In summary, Theorems 1 and 2 offer further matrix and algebraic tools for the analysis of GC sets. According to Theorem 2 (c), if a fundamental polynomial can be factored into a product of first degree polynomials, we can identify these factors in terms of \(A \in \left( \varPi _1 \right) ^{(n+1) \times (n+1)}\) or \(B \in \mathbb {R}^{(n+1) \times (n+1)}\). From this fact, we deduce at the end of Sect. 4 that the eigenvalues of all syzygy matrices \(\varSigma _j^{(j)} (x)\) coincide with their diagonal entries for all x, and we can express this property in terms of \(B_j^{(j)}\), the scalar matrix obtained from B by subtracting the j-th row from the other rows and removing the j-th row and j-th column.
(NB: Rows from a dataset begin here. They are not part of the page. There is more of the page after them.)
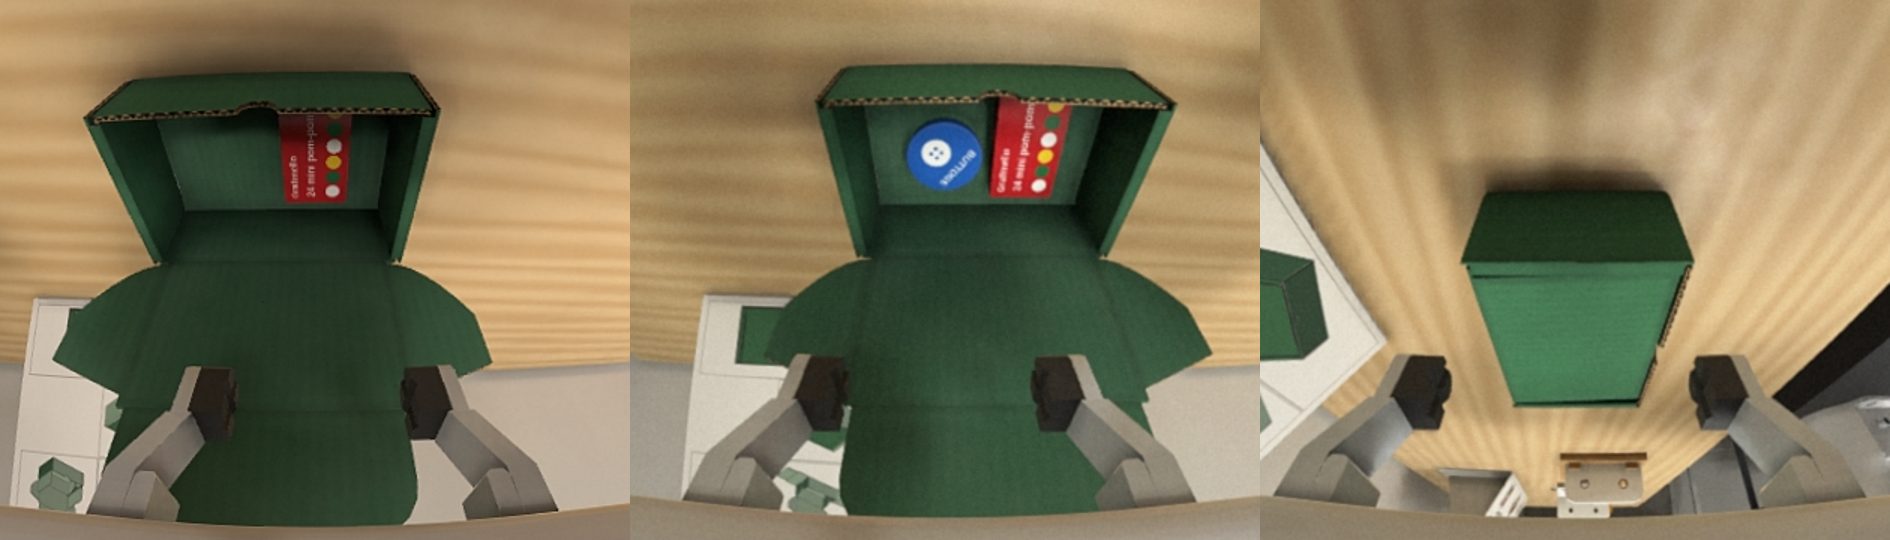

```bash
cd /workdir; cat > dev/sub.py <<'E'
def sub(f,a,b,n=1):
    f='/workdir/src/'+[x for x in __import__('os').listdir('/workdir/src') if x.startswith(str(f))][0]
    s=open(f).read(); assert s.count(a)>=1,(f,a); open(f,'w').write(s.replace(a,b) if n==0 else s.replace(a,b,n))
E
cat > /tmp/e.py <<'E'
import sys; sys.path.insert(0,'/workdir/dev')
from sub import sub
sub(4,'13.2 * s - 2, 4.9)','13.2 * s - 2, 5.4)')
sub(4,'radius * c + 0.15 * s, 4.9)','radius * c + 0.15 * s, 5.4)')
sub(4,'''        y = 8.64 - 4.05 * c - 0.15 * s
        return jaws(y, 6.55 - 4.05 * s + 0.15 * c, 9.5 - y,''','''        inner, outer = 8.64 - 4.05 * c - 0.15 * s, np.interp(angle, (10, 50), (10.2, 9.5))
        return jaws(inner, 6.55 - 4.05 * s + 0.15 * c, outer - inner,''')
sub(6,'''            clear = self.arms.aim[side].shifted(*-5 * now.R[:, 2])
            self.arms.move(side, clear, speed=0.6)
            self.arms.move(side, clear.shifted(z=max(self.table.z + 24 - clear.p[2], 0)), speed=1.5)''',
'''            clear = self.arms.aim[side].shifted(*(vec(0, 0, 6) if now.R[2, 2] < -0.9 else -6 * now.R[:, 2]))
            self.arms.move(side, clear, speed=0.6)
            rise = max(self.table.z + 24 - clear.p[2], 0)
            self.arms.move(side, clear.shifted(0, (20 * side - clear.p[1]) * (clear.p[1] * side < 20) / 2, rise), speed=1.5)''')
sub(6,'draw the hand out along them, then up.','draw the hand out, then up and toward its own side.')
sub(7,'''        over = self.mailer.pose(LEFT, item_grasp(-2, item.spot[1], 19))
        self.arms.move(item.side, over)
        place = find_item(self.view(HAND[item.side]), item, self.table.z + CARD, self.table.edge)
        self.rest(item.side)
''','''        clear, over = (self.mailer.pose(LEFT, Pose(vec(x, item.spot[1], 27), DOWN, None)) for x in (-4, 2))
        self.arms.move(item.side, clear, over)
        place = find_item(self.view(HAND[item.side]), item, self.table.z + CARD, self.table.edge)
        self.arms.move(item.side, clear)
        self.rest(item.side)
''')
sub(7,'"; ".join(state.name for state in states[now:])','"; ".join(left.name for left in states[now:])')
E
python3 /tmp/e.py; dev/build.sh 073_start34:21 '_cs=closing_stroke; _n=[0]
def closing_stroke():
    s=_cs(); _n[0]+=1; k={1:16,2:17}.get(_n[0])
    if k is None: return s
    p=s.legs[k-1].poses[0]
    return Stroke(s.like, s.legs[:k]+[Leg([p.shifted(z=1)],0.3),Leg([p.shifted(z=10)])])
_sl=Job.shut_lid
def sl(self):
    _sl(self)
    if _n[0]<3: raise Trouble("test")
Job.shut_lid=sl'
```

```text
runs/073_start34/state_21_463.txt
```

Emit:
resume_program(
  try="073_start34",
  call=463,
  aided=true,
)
We observe that whenever \(B_j^{(j)}\) is a triangular matrix or a matrix obtained by performing the same permutation of rows and columns of a triangular matrix, the eigenvalues of \( \varSigma _j^{(j)}(x)\) coincide with their diagonal entries. If these eigenvalue relations could be used to show that all the off diagonal elements of a column of a matrix \(B_j^{(j)}\) vanish, then all off diagonal elements in a column of A would coincide and, by Theorem 1 (a), there would exist at least a maximal line. This provides another technique that could be useful to find an answer to the Gasca-Maeztu conjecture.